Enhancing Planning
Fully Specified Short-Term and Long-Term Targets
A fully specified target is the first piece of information that stakeholders use to assess ambition and credibility of a transition plan.
- Recommendation: To the extent companies are setting their own net-zero targets, we recommend that companies follow the target-setting guidance outlined in IFRS S2: Climate Related Disclosures, and specifically, the guidance on setting Climate-related targets beginning at paragraph 33. Alternatively, Section 4.4. Metrics and Targets, of the GFANZ guidance: Expectations for Real-economy Transition plans provide guidance on how to fully specify targets and their accompanying metrics.
More Interim Targets
- Recommendation: To ensure transparency and the ability for stakeholders to assess whether companies are on track to meeting long-term targets, we recommend that companies follow ISO Net Zero Guidelines and set interim targets every 2–5 years. More frequent interim targets also enable companies to more clearly demonstrate how strategies are being adjusted to reflect changes in technology and policy, among other things.
Converge Transition Planning and Credibility Guidance
Interview findings made it clear that the crowded and evolving transition planning guidance landscape is creating confusion, which may be slowing corporate action.

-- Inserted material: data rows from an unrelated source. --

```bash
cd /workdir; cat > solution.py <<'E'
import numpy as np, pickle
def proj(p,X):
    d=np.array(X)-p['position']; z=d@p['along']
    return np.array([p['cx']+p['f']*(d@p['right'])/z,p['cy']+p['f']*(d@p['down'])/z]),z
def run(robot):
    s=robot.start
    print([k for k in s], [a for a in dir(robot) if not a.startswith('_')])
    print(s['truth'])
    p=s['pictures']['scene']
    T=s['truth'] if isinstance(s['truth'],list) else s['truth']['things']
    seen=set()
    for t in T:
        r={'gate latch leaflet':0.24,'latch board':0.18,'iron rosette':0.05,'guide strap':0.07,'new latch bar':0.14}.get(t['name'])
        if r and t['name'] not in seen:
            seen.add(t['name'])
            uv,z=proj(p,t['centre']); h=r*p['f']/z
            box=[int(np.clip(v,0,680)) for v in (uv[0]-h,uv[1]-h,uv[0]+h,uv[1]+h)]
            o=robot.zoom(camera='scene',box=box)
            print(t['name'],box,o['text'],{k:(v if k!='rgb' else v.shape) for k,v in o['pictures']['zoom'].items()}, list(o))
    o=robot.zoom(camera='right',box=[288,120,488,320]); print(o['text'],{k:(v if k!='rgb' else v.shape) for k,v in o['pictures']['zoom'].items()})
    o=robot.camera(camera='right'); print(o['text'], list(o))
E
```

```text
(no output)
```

- Recommendation: NGOs and standard-setting bodies should seek opportunities to converge transition planning guidance to create certainty and reduce confusion.
- Recommendation: To the greatest extent possible NGOs should seek to use existing guidance to inform real-economy sector companies about the development and content of credible transition plans. Only when there is a gap should the development of new guidance be considered.
Enhancing Transparency
Transition Plan Content Index
To increase transparency, it is important for companies to make the components of their transition plan explicit and accessible when they are not part of a stand-alone plan (i.e., when they are placed in other sustainability reporting documents).
- Recommendation: Companies should use a transition plan context index when their transition plan elements are presented in a document that does not exclusively focus on the transition plan.
Creating an Environment that Encourages Greater Corporate Transparency
Interviews revealed a wide gulf between the level of transparency called for in transition planning guidance and what companies are willing and comfortable disclosing. Bridging this gap will require movement on the part of companies and their stakeholders regarding the iterative nature of the planning process, and that credibility is a function of performance, not planning.
- Recommendation: Setting the expectation among companies and stakeholders that the focus should not be on a single transition plan, but ongoing transition planning will be important first step to creating conditions where greater transparency is the norm, and changes in strategy are understood and accepted by stakeholders.
- Recommendation: Companies and stakeholders (e.g., NGOs, standard setters) should be clear that real credibility will be measured by how a company performs in terms of absolute emissions reductions and performance toward their net-zero targets.
Enhancing Performance
During our evaluation of company transition plans and guidance frameworks, we observed a significant gap in guidance and expectations on what constitutes credible levels of performance. Significantly, many company transition plans focused on the act of planning, rather than on their performance against their plans.
We mapped key elements from several different organization’s guidance and frameworks including Exponential Roadmap, TPT, GFANZ, IIGCC, CA100+, Planet Tracker, and UN Integrity Matters on a continuum that sought to classify these elements into five categories: developing, aligning, credible, leading, and exceeding.
- Recommendation: Criteria for development of a transition performance continuum (as opposed to planning) should be developed to serve as a guide for assessing the credibility of climate action that is a result of transition planning. As companies move from planning to execution it will be increasingly important to have clarity on the levels of performance required for implementation of decarbonization goals to be deemed credible.